Квартира его невольной спасительницы, которая таковой себя не считала, была роскошной и непривычной, как из заграничных кинофильмов. Чтобы поставить автомобиль у дома, Вожена предъявила охраннику специальную карточку. Входная дверь в подъезд открывалась при помощи электронного ключа-таблетки, внутри была еще одна — с кодом. Вход в квартиру напоминал вход в бункер — бронированная дверь, металлические косяки. От кого они так запираются и отгораживаются, эти благополучные москвичи? Не от таких ли, как он, потерявших все и всех? От лохматых, до глаз заросших седой щетиной, не имеющих ни дома, ни земли для его постройки, ни детей, которым этот дом перейдет по наследству. Теперь московские домушники должны быть еще и медвежатниками — без фомки или взрывного устройства за такую дверь не проникнешь…
Гасан растерялся — он не знал, как себя вести, нужно ли разуваться и как здесь отыскать туалет. Видя его смущение, хозяйка сама предложила переобуться в шлепанцы, показала рукой вдоль темного коридорчика — туалет там, а я переоденусь и на кухню… Свежие полотенца, мыло, шампунь — все есть на полках. Фен тоже…

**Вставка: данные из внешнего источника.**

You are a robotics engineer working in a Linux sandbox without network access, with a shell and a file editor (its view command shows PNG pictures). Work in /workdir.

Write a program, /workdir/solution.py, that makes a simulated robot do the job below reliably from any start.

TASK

Гасан не собирался принимать душ или бриться, но во дворце, скромно названном туалетом, можно было бы остаться жить. Он робко, не по-мужски, погладил стопку пушистых ароматных полотенец, раздвинул створки встроенного шкафа — там висело несколько разноцветных халатов — длинных и коротких, лохматых и гладких. Все — и плитка, и сантехника, и мебель, и одежда — было выдержано в холодных, сине-зеленых тонах. За стенкой чуть слышно зашумела вода. Он догадался, что случайно попал правильно — в мужскую «умывальную», следующая дверь, очевидно, вела в женскую, где сейчас приводит себя в порядок Вожена. Полевой фельдшер, участник бандформирования, действующего на территории Чеченской республики, без пяти минут кандидат биологических наук, он впервые в жизни опустился в джакузи, добавил ароматной соли и замер, раскинув руки. Колючие пузырьки нежно омывали тело, горячие струи сами то ослабляли, то усиливали напор, наполняя тело необычной бодростью. Гасан, улыбаясь, шевелил в воде ногами, пробовал поворачиваться то на бок, то на живот. Даже представил, как хорошо было бы в такой ванне вместе с любимой. Это мечтание оказалось действенней ледяного душа, сразу вернуло чувство реальности: той любимой давно нет, другой пока не нашлось. Зато есть чужая добрая женщина, пустившая в свой дом преступника. Сейчас она напоит его чаем или кофе, даст зеленый полтинник, ношеную куртку и теплый шарф. Он пообещает их вернуть, зная, что никогда не сделает этого.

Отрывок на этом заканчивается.